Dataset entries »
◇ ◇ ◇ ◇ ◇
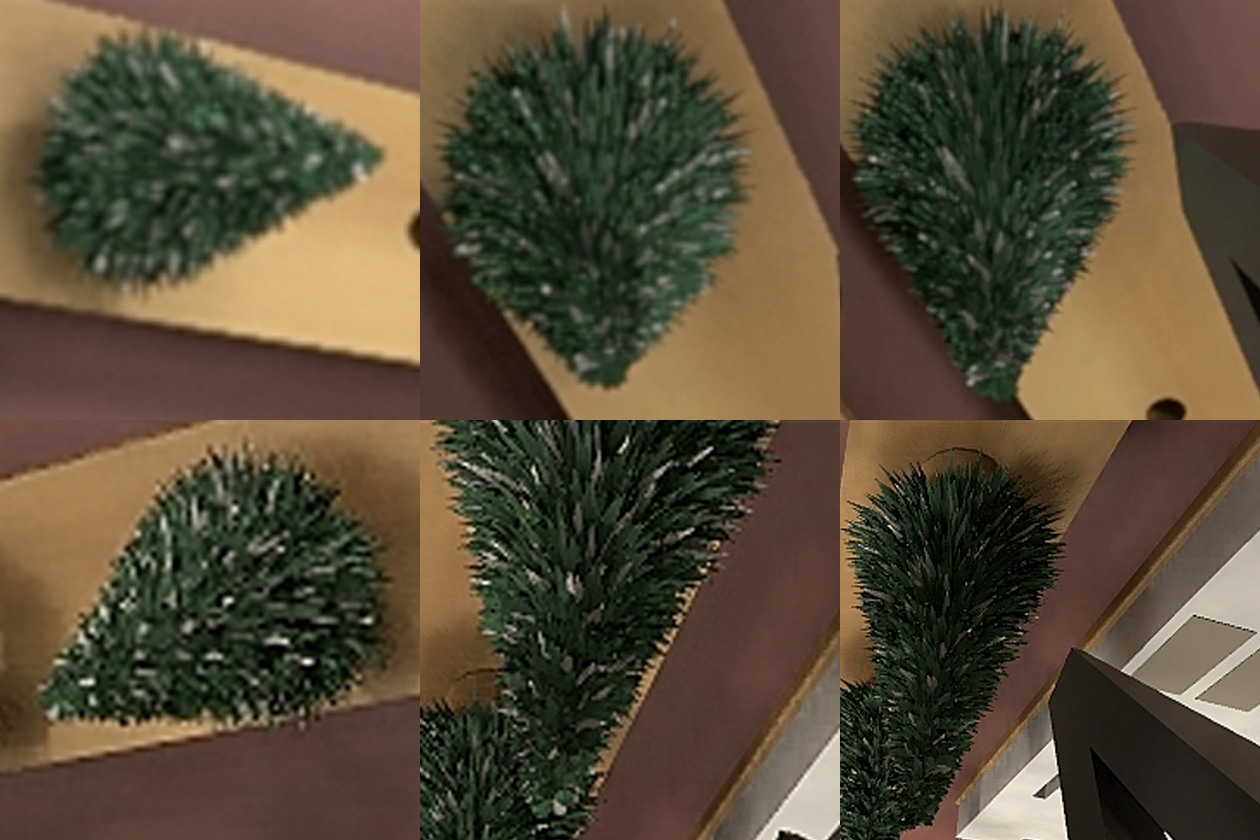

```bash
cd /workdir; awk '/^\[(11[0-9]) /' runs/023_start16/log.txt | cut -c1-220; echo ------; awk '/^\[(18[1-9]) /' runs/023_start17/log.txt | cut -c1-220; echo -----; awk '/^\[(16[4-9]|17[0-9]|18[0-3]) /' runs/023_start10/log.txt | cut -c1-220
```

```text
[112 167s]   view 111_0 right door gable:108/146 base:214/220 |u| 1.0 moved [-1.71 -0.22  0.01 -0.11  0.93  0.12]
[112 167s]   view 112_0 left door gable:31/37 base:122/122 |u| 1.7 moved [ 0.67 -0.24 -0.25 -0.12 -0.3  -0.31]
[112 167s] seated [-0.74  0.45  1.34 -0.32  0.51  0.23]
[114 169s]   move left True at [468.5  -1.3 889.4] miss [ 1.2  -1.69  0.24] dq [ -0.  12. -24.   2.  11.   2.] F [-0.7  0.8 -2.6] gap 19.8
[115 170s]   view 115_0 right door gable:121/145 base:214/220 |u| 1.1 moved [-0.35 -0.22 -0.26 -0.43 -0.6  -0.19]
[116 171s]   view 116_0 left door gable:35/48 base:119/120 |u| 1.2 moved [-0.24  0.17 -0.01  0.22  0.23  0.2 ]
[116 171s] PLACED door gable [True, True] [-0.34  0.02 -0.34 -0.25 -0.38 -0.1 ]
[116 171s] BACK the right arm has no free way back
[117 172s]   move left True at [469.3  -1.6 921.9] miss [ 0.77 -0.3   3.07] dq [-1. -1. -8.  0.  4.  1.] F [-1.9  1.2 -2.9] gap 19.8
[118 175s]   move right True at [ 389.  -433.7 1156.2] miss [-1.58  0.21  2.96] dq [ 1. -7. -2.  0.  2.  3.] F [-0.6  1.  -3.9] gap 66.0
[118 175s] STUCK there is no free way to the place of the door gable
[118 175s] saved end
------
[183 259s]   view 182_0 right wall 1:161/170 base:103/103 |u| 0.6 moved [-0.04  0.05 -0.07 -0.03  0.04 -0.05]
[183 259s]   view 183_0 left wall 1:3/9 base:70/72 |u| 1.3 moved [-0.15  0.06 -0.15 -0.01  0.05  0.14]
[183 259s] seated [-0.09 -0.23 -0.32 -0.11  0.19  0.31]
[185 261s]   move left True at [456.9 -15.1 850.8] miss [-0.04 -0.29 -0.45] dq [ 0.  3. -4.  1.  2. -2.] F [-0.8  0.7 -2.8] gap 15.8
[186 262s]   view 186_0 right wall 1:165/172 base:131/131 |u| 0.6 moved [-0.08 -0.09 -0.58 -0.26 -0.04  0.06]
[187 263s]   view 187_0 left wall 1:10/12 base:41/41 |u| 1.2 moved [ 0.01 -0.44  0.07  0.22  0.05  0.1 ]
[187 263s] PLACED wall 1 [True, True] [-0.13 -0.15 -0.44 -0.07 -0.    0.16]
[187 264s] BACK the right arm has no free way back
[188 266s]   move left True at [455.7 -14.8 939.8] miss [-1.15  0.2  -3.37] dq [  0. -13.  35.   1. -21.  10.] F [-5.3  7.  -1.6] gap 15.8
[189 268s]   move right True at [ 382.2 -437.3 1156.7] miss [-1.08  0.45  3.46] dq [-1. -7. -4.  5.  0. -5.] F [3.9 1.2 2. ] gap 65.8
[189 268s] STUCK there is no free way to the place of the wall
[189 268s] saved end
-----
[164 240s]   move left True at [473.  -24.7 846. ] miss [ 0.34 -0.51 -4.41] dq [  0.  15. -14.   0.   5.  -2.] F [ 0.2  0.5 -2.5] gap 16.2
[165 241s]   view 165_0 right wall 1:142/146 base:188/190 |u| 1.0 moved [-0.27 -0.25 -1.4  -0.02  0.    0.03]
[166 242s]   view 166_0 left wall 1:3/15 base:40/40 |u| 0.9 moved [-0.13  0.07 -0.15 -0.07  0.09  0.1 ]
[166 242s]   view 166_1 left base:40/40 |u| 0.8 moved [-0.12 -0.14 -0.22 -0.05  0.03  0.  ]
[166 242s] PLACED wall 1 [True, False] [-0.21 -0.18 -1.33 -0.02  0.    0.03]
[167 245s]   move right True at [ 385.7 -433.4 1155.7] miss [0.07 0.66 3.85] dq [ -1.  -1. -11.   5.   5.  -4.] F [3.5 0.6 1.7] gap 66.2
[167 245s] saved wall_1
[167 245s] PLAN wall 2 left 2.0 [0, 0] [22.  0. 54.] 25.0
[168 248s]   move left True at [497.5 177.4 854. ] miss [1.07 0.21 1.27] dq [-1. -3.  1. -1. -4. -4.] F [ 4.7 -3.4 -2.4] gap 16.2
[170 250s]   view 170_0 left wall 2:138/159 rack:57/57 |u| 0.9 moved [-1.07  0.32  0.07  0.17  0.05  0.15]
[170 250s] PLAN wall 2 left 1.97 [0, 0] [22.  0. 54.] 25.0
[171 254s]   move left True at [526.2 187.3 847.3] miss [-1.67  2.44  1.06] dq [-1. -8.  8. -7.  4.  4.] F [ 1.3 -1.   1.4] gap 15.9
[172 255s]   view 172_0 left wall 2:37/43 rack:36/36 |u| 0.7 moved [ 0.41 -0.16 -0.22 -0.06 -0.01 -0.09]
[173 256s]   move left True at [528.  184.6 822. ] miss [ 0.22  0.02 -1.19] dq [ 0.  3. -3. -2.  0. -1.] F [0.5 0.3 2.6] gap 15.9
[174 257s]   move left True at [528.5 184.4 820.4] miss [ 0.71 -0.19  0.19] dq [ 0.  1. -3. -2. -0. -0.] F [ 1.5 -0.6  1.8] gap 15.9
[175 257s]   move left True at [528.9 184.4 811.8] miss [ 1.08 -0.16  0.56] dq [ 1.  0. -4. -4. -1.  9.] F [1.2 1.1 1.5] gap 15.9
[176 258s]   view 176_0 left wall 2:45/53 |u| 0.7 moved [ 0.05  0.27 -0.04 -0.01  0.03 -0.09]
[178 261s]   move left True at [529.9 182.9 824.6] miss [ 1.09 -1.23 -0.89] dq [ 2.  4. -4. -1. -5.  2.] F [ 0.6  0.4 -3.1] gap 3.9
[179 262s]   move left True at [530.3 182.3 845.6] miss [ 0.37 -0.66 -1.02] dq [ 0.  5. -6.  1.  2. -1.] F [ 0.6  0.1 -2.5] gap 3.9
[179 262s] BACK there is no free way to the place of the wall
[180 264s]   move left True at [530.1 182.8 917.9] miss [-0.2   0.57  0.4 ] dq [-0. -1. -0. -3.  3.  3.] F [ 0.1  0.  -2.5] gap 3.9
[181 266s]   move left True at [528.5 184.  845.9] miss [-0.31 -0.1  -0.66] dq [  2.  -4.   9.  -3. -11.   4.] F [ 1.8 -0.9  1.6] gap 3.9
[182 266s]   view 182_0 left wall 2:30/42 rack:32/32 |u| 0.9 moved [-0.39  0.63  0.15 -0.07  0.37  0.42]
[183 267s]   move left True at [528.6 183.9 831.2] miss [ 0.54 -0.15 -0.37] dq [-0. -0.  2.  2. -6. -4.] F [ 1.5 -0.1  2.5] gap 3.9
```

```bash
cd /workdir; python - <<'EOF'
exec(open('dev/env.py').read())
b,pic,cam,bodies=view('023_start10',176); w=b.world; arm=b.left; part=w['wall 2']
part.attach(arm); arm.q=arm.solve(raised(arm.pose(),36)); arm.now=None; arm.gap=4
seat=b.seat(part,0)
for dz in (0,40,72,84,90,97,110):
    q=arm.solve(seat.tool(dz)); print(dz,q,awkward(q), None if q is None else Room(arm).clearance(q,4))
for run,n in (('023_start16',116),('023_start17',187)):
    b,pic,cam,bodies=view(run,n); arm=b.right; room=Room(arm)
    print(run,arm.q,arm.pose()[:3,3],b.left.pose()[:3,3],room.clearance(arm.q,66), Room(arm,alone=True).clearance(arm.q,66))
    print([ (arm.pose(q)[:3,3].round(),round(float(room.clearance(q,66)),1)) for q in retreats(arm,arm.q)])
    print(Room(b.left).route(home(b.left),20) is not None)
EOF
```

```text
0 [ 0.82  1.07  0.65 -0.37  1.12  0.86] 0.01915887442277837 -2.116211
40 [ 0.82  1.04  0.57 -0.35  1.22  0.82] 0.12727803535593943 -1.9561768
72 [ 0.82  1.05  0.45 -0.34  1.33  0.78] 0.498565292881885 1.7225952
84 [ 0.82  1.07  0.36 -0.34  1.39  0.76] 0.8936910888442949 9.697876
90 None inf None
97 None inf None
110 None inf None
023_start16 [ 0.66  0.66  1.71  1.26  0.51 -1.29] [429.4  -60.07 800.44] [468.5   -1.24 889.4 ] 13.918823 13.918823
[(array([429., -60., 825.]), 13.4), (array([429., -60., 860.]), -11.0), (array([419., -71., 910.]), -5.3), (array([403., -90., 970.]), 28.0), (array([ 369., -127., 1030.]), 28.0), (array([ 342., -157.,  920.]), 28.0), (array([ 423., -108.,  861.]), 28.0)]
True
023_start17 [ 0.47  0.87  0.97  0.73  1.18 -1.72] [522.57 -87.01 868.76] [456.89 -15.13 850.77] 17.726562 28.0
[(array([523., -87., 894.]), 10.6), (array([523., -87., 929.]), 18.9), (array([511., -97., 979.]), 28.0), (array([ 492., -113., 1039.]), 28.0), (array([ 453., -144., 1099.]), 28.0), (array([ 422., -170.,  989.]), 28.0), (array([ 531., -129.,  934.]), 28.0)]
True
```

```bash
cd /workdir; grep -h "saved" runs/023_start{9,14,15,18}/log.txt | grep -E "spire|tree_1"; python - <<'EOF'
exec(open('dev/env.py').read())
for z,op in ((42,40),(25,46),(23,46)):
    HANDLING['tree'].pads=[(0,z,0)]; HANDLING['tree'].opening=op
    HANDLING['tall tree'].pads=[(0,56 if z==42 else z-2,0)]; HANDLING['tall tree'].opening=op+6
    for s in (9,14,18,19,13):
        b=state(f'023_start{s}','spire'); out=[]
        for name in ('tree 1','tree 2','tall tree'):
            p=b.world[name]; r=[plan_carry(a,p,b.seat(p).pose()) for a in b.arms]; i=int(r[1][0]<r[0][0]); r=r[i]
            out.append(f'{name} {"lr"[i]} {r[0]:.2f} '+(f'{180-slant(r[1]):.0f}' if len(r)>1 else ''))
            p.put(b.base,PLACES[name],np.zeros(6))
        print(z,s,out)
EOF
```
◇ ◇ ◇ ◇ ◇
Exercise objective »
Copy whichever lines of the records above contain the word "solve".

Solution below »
part.attach(arm); arm.q=arm.solve(raised(arm.pose(),36)); arm.now=None; arm.gap=4
    q=arm.solve(seat.tool(dz)); print(dz,q,awkward(q), None if q is None else Room(arm).clearance(q,4))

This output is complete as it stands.